As any businessman in India will tell you (off the record, of course), nurturing political connections is a reality attached to doing business in India. Indeed, the flame-out of Raju, hitherto the exemplar of the new-age businessman, actually shows how little has changed after almost 18 years of economic liberalisation. As before, politics continues to be an integral part of the Indian business milieu.

Should this matter? Doesn't this happen elsewhere? We know, for example, that even the Clinton years saw the White House transformed into a sleepover for American businessmen donating money in return for policy favours (apparently there's some social cache attached to businessmen who get to spend a night at the president's residence).

The answer to the first question, however, is, yes it should matter if India is to really make it to the big stage of global business. Businesses through the ages basically work on trust and the security of property rights. One of the things that distinguish developing countries from developed ones is the degree of security of property rights.

In his 2000 book, Mystery of Capital, Peruvian economist Hernando De Soto suggested that state protection of property rights in a formal system is a key reason capitalism has succeeded in the West and fails elsewhere.

Some suggest that De Soto may be overstating the point since it cannot be said that capitalism has failed in, say, south-east Asia, Korea or China where the nexus between politics and business remains robust.

Still, his point is well-illustrated in India where judicial systems are slow and political influence and connections remain critical for such basics as land acquisition, water connections, licences and permits. When a politician becomes the alibi for a formal property rights system, the line between amorality and corruption is often blurred.

Nevertheless, this is a connection that politicians today exploit fully to give crony capitalism a peculiarly reformist connotation.

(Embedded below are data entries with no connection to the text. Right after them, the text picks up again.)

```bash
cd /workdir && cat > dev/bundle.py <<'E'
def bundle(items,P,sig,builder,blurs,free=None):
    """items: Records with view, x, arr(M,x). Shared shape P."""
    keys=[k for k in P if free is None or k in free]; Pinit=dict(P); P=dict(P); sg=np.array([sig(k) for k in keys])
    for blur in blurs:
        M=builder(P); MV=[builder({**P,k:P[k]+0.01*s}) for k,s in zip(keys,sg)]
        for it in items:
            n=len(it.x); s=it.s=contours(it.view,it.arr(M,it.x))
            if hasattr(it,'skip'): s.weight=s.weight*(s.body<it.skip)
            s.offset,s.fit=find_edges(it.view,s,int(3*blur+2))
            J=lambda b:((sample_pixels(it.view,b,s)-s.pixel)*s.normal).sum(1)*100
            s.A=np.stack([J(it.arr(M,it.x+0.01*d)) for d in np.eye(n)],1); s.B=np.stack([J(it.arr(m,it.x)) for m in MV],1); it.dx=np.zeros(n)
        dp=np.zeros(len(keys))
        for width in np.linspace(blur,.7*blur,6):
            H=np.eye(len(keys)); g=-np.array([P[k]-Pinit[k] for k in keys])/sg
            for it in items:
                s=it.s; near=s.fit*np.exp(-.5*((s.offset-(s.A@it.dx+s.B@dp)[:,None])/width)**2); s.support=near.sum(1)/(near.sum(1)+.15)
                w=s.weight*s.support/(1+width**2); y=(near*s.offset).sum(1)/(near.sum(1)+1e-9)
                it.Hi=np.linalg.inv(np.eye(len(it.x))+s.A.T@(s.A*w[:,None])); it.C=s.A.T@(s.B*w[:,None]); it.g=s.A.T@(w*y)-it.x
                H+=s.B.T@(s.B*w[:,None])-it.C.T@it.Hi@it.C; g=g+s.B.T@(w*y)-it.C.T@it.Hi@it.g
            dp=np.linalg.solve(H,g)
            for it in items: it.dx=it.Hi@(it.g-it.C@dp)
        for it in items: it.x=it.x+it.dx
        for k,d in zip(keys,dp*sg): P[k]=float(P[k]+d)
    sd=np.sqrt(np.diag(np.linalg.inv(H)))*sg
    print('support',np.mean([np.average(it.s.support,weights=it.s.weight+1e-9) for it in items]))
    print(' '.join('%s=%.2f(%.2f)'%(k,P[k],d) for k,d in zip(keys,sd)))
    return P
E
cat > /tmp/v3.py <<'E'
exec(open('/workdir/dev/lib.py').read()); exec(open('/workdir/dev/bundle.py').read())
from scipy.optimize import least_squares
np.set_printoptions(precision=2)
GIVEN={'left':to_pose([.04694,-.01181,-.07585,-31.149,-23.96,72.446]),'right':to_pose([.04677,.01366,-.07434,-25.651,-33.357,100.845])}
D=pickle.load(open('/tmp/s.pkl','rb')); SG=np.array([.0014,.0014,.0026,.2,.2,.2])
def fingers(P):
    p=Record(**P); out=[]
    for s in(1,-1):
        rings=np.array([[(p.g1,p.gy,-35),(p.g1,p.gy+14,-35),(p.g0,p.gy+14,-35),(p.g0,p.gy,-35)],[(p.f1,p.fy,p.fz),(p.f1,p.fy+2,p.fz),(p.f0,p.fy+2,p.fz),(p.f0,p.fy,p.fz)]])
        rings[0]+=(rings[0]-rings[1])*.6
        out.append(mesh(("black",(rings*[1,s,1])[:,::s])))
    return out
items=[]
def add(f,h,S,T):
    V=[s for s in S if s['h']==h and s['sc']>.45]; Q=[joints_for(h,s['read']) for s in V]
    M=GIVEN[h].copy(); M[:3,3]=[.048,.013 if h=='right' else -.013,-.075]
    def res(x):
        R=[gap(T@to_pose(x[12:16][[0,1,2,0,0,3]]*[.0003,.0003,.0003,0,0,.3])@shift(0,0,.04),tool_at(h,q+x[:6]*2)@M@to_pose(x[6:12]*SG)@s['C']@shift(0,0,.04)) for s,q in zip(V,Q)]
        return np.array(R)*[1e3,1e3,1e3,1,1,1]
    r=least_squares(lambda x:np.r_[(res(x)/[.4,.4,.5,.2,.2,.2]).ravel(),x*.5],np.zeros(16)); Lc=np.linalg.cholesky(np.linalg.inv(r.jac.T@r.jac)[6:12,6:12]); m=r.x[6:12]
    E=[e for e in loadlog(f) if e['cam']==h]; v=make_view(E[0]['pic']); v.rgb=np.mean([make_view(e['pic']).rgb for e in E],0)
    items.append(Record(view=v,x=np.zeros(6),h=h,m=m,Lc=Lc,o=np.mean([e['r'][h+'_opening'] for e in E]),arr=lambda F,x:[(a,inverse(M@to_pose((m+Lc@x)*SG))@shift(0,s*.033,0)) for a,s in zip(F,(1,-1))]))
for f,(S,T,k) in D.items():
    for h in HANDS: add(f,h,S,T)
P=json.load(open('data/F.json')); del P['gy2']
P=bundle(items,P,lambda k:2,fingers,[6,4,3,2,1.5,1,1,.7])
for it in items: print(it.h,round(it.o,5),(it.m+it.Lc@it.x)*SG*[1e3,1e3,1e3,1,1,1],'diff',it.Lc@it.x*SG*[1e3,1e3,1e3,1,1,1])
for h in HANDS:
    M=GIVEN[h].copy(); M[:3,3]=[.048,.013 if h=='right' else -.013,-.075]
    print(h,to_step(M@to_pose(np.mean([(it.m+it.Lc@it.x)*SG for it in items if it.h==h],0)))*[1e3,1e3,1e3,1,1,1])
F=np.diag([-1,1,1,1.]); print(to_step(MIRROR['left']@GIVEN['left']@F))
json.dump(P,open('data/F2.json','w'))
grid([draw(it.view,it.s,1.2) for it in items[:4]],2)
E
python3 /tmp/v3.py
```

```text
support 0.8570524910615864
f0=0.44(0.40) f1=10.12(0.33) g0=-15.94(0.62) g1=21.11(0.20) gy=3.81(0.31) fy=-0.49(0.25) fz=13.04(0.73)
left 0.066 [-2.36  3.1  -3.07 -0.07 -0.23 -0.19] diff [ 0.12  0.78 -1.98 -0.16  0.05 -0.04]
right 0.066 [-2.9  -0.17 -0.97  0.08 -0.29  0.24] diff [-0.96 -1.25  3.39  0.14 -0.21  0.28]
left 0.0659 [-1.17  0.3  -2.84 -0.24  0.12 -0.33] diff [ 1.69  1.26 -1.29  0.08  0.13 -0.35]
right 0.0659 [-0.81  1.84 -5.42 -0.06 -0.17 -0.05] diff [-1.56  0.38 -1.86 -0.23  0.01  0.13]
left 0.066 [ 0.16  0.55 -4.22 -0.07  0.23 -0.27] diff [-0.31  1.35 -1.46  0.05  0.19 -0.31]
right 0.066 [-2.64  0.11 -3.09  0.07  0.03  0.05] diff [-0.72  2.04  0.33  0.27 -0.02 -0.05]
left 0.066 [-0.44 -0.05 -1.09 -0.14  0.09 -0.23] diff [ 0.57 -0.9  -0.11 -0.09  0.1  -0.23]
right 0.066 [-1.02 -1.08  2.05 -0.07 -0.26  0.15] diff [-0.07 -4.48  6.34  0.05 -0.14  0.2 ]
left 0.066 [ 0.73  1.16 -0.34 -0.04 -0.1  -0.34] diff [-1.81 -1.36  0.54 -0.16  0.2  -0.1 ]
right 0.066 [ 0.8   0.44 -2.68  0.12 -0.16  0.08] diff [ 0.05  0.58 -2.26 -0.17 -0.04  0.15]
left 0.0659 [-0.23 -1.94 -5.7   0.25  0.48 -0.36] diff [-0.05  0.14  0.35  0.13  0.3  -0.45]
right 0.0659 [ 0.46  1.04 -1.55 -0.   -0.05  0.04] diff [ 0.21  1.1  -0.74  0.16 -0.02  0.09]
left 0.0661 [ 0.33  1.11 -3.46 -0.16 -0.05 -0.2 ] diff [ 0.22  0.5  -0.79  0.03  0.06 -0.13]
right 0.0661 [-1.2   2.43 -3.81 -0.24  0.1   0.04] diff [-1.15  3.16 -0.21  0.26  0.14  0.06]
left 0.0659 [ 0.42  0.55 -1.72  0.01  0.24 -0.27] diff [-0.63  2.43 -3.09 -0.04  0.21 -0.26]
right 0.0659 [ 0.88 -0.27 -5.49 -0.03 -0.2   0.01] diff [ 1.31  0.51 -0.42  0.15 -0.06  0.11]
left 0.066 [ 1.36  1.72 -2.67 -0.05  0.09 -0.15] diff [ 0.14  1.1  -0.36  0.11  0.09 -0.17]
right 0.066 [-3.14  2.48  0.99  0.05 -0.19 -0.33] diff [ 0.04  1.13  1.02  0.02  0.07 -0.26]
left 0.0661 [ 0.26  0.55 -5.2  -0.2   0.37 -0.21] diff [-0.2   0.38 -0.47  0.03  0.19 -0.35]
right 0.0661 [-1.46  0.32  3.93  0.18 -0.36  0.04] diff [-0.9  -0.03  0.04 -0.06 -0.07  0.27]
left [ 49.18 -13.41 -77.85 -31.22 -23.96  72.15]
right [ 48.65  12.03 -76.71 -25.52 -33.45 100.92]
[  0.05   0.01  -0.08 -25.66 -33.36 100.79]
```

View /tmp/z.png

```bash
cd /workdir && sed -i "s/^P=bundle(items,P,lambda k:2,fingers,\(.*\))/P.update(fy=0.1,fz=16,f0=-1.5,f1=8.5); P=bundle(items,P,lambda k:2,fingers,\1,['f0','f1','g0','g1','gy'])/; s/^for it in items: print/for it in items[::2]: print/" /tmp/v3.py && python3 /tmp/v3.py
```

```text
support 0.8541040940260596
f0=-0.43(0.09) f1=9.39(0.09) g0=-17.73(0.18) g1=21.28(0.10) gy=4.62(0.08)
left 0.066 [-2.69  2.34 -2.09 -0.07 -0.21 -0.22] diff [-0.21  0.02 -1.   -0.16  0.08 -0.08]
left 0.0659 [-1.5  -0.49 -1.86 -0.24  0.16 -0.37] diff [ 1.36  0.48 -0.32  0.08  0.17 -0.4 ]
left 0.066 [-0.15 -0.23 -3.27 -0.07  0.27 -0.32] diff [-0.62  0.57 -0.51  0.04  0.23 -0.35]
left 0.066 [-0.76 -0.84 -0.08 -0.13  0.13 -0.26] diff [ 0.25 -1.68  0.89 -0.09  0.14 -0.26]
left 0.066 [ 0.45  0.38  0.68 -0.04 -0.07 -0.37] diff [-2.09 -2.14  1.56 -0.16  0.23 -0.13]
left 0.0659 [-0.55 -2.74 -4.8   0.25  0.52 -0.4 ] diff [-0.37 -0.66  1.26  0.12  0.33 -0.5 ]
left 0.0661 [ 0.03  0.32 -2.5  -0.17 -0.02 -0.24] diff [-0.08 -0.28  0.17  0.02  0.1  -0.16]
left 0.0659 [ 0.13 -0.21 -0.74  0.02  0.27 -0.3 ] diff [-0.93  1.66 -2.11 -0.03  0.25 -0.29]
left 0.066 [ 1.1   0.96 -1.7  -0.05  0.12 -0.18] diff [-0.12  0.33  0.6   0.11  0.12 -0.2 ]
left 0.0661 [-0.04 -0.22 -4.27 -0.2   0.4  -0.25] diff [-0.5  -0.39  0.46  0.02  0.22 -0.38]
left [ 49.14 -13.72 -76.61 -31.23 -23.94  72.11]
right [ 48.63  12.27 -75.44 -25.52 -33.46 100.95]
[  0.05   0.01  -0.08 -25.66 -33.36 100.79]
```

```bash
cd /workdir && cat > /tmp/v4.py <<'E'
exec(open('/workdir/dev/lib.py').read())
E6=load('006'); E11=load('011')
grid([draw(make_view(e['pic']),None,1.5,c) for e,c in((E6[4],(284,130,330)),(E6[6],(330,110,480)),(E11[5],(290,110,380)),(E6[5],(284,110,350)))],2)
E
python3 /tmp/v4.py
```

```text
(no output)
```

From Chandrababu Naidu and Digvijay Singh in the late nineties to Buddhadeb Bhattacharjee, Nitish Kumar and Narendra Modi now, many have acquired a vague understanding of the benefits of being pro-industry.

The problem is that all of them, without exception, have centred their transformational efforts on themselves rather than on the institutions that can make industrialisation truly sustainable. As a result, the sanctity of many businessmen's contracts stretches only as far as the politicians' patronage. A monument to this stands in Maharashtra where the Dabhol Power Company found its sole buyer reneging on a patently uneconomic power tariff imposed on it by a political regime.

In Andhra Pradesh, Chandrababu Naidu was always proud to tell prospective investors that power and water connections would never be an issue as long as he was in power, and industrialists in his state were truly appreciative of his ability to help. The point, however, is that little within the Andhra bureaucracy really changed to keep the momentum going after he lost power.

In West Bengal it became clear that the success of Tata Motors' Nano project hinged heavily on huge discounts on power tariffs and local imposts and on low-priced loans from the state government. It is worth noting that Modi replicated many of West Bengal's concessions to attract the Nano project to Gujarat.

Given these generous hand-outs, it would have been difficult for Ratan Tata to have declined the invitation. Tata has been widely criticised for overlooking Modi's poor communal record in the interests of his pet project. Actually, Tata needs to be worried about much more than that. Many businessmen have extracted generous concessions from one government, only to see their businesses at risk when it is replaced by another, less friendly regime.

In that respect, Raju tried to de-risk his business by being secular in his political affiliations. The truth is that his political connections would have attracted little attention had he not confessed to this massive accounting fraud. It's the fact that businessmen in India still need politicians to facilitate their growth plans that should have people worried.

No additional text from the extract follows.